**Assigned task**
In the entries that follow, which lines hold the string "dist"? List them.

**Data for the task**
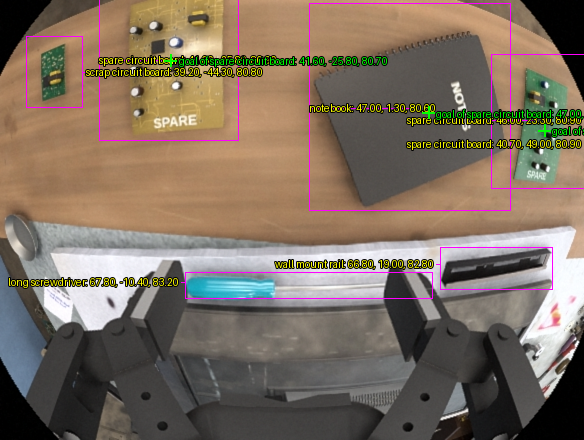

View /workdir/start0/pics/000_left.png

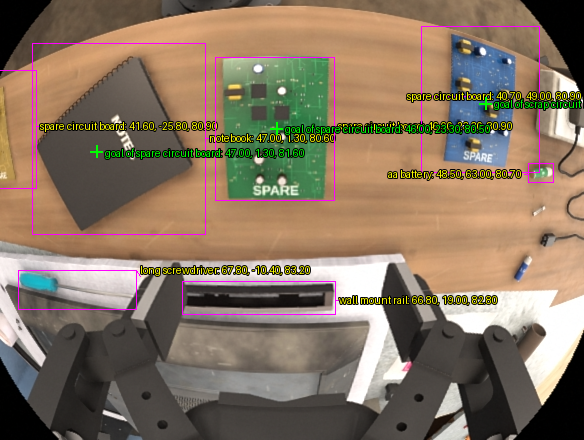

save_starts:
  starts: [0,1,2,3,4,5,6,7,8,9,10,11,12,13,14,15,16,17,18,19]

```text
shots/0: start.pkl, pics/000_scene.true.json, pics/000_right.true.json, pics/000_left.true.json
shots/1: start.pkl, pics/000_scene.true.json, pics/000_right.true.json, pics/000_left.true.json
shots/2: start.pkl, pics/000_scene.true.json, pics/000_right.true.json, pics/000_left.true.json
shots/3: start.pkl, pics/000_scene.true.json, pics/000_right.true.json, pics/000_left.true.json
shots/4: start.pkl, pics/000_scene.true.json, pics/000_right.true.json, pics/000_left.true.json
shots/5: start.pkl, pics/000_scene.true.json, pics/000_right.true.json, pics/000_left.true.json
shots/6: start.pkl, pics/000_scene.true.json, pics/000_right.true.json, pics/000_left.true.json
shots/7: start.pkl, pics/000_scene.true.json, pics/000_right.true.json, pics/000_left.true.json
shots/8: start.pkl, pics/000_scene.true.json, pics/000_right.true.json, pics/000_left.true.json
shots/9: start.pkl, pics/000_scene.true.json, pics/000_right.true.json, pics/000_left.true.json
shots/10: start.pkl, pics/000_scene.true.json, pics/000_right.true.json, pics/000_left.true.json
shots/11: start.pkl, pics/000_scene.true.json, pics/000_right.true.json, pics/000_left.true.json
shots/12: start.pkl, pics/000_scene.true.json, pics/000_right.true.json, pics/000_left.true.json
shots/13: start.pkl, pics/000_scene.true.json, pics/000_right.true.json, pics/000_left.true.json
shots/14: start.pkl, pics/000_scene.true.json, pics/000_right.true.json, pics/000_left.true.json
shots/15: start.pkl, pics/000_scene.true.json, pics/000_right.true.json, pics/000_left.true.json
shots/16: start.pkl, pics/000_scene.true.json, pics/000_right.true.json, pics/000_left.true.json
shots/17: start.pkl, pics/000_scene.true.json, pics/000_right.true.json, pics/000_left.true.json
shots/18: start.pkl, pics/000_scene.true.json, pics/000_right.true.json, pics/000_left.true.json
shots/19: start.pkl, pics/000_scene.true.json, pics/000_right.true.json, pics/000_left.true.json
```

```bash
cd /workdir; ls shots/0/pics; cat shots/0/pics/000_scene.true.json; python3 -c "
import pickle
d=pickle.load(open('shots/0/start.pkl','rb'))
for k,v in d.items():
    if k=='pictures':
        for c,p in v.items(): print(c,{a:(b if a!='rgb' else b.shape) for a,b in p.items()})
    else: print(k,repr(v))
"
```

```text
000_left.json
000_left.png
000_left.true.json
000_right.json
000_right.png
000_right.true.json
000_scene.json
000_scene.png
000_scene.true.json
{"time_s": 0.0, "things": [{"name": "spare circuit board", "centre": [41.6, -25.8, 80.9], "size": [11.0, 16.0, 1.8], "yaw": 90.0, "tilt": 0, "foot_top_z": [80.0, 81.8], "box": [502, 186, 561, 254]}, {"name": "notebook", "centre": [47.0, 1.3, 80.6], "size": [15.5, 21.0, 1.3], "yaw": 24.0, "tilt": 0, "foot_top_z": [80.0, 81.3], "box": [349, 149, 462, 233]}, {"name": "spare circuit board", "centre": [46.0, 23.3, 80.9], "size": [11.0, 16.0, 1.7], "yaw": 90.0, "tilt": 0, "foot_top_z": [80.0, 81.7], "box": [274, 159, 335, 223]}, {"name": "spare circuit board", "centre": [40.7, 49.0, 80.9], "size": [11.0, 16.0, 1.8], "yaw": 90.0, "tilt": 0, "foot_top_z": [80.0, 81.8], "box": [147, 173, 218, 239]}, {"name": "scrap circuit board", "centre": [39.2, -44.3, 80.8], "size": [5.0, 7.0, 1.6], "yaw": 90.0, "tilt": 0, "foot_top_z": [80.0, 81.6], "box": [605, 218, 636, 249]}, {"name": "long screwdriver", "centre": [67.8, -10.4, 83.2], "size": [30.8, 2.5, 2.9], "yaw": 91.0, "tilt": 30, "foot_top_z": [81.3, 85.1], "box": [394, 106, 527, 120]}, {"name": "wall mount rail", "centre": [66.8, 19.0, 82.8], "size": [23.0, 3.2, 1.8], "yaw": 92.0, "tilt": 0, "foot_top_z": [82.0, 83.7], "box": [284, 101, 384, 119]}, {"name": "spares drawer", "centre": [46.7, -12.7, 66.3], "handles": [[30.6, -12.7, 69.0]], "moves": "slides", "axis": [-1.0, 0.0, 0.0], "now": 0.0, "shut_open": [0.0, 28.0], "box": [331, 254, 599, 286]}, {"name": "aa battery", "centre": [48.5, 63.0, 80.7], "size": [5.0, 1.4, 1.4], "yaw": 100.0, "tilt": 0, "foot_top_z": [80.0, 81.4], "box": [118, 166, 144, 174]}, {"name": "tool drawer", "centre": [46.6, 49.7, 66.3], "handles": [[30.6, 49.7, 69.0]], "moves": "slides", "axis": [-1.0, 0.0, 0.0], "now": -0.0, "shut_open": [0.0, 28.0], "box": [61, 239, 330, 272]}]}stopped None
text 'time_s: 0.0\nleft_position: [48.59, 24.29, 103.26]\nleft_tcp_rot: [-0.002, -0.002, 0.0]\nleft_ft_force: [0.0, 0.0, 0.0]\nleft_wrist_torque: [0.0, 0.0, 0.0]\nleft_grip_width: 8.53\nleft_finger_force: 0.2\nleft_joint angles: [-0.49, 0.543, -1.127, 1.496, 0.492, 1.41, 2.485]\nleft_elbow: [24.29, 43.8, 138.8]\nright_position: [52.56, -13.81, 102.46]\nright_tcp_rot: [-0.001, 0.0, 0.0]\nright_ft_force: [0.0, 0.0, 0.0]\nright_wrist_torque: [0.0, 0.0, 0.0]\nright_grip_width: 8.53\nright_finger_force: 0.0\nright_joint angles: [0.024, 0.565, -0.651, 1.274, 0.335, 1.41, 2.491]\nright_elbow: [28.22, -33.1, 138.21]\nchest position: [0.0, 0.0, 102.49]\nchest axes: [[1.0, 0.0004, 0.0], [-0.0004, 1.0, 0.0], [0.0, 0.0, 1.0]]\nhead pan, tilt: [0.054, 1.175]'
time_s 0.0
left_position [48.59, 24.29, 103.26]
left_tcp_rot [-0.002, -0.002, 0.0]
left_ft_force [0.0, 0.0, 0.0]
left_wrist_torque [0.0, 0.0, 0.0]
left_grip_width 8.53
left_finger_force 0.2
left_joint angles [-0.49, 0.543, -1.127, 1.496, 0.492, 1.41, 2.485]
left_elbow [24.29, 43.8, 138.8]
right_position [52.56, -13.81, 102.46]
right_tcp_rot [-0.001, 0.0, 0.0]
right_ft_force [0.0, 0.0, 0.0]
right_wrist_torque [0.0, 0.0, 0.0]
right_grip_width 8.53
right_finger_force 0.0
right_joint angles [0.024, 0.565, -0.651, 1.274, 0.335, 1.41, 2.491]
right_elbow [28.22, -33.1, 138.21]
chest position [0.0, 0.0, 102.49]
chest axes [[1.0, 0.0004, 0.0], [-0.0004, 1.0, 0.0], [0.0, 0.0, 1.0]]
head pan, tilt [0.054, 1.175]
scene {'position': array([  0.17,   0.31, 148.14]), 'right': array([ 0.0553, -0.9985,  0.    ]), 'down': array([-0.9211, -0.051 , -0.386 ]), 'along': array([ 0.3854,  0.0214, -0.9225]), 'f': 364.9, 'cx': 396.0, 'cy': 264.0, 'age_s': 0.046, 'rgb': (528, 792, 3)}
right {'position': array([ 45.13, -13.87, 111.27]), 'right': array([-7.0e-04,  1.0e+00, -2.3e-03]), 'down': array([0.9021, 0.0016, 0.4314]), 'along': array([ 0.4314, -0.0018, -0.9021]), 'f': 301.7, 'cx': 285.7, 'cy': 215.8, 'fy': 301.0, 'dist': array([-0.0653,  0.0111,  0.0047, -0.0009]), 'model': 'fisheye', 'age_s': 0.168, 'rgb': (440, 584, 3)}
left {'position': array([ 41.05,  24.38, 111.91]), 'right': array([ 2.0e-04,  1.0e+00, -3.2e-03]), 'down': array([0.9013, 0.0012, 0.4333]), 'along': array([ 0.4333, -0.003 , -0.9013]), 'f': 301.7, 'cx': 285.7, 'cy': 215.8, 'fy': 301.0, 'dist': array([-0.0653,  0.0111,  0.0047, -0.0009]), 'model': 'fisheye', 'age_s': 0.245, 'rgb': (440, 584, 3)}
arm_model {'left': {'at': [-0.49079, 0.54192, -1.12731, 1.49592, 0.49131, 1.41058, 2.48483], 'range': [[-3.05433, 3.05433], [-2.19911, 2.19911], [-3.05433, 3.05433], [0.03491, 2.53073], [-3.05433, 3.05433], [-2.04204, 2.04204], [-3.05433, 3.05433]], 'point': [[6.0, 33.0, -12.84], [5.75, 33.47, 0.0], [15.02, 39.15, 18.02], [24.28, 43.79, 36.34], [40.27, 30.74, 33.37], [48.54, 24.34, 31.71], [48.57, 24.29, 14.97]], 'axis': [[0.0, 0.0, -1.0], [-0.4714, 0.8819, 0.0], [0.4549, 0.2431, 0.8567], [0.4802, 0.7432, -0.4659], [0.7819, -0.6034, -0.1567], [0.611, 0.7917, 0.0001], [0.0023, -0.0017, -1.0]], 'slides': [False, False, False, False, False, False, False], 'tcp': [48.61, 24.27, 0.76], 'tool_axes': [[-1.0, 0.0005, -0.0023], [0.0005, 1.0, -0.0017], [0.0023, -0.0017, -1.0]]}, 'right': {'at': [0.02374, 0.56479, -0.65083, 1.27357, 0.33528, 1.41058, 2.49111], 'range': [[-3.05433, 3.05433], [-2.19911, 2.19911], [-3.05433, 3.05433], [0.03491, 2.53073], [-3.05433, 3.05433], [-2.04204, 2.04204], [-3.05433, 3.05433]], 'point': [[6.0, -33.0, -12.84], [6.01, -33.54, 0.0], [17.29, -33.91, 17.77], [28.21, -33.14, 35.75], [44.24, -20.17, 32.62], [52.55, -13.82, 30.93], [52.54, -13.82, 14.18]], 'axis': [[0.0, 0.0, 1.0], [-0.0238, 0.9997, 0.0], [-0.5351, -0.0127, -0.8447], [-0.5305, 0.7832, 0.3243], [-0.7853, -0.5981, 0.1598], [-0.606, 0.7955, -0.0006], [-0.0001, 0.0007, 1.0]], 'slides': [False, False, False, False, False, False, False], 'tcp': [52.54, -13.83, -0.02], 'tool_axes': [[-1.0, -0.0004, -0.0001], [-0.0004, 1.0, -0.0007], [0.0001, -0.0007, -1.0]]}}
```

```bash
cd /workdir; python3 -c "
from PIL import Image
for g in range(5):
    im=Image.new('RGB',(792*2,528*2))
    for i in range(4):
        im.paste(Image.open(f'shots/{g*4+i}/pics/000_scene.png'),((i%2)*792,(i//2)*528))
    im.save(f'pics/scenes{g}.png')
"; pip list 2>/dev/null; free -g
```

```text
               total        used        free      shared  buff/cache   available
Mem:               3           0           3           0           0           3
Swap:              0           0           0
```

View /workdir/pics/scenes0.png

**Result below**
right {'position': array([ 45.13, -13.87, 111.27]), 'right': array([-7.0e-04,  1.0e+00, -2.3e-03]), 'down': array([0.9021, 0.0016, 0.4314]), 'along': array([ 0.4314, -0.0018, -0.9021]), 'f': 301.7, 'cx': 285.7, 'cy': 215.8, 'fy': 301.0, 'dist': array([-0.0653,  0.0111,  0.0047, -0.0009]), 'model': 'fisheye', 'age_s': 0.168, 'rgb': (440, 584, 3)}
left {'position': array([ 41.05,  24.38, 111.91]), 'right': array([ 2.0e-04,  1.0e+00, -3.2e-03]), 'down': array([0.9013, 0.0012, 0.4333]), 'along': array([ 0.4333, -0.003 , -0.9013]), 'f': 301.7, 'cx': 285.7, 'cy': 215.8, 'fy': 301.0, 'dist': array([-0.0653,  0.0111,  0.0047, -0.0009]), 'model': 'fisheye', 'age_s': 0.245, 'rgb': (440, 584, 3)}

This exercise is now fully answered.